Krungsri posts 2020 net profit of 23,040 million baht, building up strong provision buffer

21 January 2021

Bangkok (21 January 2021) – Krungsri (Bank of Ayudhya PCL and its business units) announced a performance for 2020 with a net profit of 23,040 million baht, representing a 14.5% decrease from normalized net profit in 2019. The acute contraction was attributed to the prudential provisioning against the backdrop of future uncertainties given the resurgence of COVID-19 cases in December 2020 and fragile economic recovery outlooks. The asset quality remains strong with NPL ratio at 2.00% and the coverage ratio at a record high of 175.12%.

Amid challenging economic conditions, Krungsri still continued driving four strategic pillars focusing on customer experience enhancement, data-driven capabilities, partnership strategy, and overseas business expansion. Examples of achievement include the conversion of the status of Hattha Kaksekar Ltd., Krungsri’s subsidiary in Cambodia, from a microfinance company to a commercial bank named Hattha Bank Plc., the expansion to ASEAN with the 50% stake acquisition of ownership in SB Finance Company, Inc, a subsidiary of Security Bank Corporation (SBC) in the Philippines, investment in and strategic alliance with Grab, and the successful launch of ‘Kept’ – an online savings management platform which has been well received by our target groups. Furthermore, Krungsri adopted proactive and agile approaches to cope with COVID-19 and economic volatility in the 2H2020, focusing on continued customer support, maintaining strong asset quality, and efficiently managing operating expenses.

Key highlights of Krungsri’s consolidated 2020 results:
  • Net Profit: Recorded at 23,040 million baht, representing a 14.5% decrease from normalized net profit in 2019, largely due to higher prudential provisioning.
  • Loan Growth: Increased by 0.8%, or 15,058 million baht, from December 2019, driven by retail and SME loans which grew by 2.2% and 2.0%, respectively.

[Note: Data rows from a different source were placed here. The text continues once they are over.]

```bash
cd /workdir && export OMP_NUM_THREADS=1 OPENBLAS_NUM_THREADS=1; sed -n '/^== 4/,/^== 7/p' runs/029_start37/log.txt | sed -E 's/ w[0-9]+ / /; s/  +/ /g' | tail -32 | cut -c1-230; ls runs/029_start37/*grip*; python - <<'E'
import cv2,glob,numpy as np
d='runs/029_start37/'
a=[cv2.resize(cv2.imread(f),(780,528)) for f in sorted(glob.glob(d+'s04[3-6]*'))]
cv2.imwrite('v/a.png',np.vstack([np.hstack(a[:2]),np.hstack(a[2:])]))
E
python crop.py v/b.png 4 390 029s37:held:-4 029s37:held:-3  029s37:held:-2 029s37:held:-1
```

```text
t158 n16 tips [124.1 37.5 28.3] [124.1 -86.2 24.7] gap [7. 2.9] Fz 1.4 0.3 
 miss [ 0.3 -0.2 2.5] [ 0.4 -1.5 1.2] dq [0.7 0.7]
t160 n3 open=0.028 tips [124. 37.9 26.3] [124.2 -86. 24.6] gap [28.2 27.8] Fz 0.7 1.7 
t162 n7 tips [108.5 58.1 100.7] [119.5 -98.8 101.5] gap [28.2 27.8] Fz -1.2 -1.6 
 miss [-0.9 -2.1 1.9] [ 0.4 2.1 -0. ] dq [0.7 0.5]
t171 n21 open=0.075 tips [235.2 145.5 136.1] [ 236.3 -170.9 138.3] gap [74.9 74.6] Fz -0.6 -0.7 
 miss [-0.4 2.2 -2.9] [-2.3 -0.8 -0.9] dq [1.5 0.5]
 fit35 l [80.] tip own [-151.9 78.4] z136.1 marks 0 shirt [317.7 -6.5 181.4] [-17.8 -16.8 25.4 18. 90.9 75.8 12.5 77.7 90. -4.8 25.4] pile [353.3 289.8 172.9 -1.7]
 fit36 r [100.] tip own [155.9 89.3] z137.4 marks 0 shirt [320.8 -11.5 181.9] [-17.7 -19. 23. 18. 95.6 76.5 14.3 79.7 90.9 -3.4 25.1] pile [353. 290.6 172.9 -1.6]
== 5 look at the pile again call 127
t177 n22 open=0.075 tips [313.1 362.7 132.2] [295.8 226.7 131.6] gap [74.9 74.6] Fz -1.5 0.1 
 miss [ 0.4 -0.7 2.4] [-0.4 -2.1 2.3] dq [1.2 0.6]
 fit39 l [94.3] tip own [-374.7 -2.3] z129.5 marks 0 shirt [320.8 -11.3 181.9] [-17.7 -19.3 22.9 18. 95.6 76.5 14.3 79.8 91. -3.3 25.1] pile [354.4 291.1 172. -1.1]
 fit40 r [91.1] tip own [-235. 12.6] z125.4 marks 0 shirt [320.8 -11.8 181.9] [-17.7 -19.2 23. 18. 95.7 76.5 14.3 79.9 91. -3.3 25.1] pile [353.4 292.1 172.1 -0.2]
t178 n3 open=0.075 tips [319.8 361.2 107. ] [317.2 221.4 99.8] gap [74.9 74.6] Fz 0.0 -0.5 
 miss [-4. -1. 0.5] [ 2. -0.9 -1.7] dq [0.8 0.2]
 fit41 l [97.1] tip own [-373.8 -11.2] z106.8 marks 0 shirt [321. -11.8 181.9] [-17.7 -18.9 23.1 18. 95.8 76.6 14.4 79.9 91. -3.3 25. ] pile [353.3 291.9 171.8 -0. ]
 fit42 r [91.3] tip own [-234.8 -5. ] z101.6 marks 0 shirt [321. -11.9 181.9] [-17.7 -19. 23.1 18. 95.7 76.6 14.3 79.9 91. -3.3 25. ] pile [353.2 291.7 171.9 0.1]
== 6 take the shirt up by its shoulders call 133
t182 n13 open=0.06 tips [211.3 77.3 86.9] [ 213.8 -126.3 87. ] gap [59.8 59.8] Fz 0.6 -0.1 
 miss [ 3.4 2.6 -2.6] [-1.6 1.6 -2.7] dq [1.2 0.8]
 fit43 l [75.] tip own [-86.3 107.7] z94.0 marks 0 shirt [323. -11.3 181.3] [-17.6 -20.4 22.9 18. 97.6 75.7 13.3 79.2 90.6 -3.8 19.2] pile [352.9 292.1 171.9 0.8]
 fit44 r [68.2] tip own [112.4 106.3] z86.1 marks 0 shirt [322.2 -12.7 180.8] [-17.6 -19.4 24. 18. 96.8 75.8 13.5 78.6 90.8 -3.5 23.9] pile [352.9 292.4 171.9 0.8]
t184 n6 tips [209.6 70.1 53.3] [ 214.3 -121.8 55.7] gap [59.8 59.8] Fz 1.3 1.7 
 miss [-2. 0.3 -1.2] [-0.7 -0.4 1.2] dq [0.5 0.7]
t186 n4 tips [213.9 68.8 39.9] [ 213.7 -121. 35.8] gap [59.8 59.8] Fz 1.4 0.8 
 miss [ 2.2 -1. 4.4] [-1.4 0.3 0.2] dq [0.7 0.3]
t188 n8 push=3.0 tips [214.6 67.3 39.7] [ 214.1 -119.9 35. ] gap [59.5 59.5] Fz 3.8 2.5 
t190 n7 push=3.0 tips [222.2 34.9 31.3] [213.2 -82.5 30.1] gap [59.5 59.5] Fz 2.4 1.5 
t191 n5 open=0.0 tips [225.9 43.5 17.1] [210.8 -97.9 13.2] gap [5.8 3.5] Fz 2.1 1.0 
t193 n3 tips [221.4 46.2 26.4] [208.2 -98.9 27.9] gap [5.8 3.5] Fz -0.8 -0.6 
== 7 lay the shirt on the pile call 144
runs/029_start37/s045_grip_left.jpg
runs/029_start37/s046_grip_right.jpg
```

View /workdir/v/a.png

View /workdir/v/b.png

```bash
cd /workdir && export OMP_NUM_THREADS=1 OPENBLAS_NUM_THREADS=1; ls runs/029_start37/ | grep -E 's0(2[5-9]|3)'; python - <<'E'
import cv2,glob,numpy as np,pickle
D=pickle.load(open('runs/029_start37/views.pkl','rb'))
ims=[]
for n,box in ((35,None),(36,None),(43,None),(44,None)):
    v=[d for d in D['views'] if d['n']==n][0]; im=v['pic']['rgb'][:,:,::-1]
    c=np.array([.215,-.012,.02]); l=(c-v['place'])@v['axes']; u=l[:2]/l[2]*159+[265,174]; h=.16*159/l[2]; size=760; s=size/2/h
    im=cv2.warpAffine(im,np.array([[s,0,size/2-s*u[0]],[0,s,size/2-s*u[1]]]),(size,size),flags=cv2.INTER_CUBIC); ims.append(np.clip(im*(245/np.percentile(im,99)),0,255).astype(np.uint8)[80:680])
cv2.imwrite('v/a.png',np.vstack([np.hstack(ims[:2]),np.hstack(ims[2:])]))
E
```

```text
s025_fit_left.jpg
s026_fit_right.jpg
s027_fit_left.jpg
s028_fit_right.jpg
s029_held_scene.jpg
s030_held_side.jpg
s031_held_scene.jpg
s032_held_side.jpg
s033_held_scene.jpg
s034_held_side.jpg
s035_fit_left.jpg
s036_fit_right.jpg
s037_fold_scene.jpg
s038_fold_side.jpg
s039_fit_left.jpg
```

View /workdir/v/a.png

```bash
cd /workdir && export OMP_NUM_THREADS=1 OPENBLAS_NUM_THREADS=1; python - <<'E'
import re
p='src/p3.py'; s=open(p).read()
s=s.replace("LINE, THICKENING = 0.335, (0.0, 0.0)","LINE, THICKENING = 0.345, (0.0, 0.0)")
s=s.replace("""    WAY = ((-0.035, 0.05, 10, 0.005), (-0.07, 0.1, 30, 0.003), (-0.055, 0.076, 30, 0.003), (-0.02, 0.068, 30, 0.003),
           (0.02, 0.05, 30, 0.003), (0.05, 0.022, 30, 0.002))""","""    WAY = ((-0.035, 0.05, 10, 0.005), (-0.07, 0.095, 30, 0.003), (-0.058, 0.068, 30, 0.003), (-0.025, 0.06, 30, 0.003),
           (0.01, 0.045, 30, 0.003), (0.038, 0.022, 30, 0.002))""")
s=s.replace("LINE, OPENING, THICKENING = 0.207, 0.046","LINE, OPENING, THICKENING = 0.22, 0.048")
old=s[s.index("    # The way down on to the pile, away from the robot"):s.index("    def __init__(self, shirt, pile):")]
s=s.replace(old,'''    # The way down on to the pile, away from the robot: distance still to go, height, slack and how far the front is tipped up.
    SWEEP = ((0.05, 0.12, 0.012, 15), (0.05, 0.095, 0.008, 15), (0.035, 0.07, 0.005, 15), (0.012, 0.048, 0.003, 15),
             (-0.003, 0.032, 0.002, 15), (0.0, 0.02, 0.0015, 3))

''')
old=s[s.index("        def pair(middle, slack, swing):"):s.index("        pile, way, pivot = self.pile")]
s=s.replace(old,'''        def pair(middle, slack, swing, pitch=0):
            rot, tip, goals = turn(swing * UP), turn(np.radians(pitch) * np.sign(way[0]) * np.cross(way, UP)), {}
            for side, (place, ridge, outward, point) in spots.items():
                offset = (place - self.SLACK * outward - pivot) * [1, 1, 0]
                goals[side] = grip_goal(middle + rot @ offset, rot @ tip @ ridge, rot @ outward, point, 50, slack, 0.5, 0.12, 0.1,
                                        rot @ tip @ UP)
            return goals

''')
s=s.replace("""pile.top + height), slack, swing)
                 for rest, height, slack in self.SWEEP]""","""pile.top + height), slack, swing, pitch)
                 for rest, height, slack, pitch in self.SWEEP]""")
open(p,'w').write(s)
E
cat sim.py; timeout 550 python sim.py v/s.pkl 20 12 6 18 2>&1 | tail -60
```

Meanwhile, corporate loans contracted by 1.5%, mainly due to loan repayments made by Thai corporates.
  • Deposit Growth: Totaled 1,834,505 million baht, an increase by 17.1%, or 267,620 million baht, from December 2019, attributed to an increase in savings deposits.
  • Net Interest Margin (NIM): Recorded a 3.47%, moderating from 3.60% in 2019, driven by interest rate reductions following assistance measures for customers impacted by the COVID-19 outbreak.
  • Non-Interest Income: Decreased 3,877 million baht or 10.6% from normalized non-interest income in 2019, resulting from lower fee and service income following the economic slowdown.
  • Cost to Income Ratio: Improved to 42.52% from 45.1% normalized cost to income ratio in 2019, reflecting effective operating expense control.
  • Non-Performing Loans (NPL) Ratio: Recorded low level at 2.00%, compared to 1.98% in December 2019, reflecting its prudential control and management of asset quality.
  • Coverage Ratio: Recorded at new high of 175.12%, compared to 163.82% in December 2019.
  • Capital Adequacy Ratio: Remained strong at 17.92%, compared to 16.56% in December 2019.

Krungsri President and Chief Executive Officer Mr.Seiichiro Akita, said “Krungsri is of the view that the Thai economic recovery would take at least two years before returning to the pre-pandemic level. And, barring the heightened risks pertaining to the recent domestic outbreak of COVID-19, Krungsri Research forecasts the Thai economy to grow by 2.5% for 2021, from the low base which is a contraction of 6.4% in 2020. Furthermore, the recovery is expected to be uneven across economic sectors and firms in different industries.”

“In 2021, as a Domestic Systemically Important Bank (D-SIB), coupled our robust financial strength, Krungsri will continue to be prudent and vigilant on our risk management, while continuing our preemptive assistance measures across impacted industries and customer segments and supporting the Thai economic recovery at large.”

As of 31 December 2020, Krungsri, Thailand’s fifth largest bank in terms of assets, loans and deposits, and one of Thailand’s five Domestic Systemically Important Banks (D-SIBs), reported 1.83 trillion baht in loans, 1.83 trillion baht in deposits, and 2.61 trillion baht in total assets. The Bank’s capital was strong at 276.26 billion baht, equivalent to 17.92% of risk-weighted assets, with 12.85% in common equity tier 1 capital.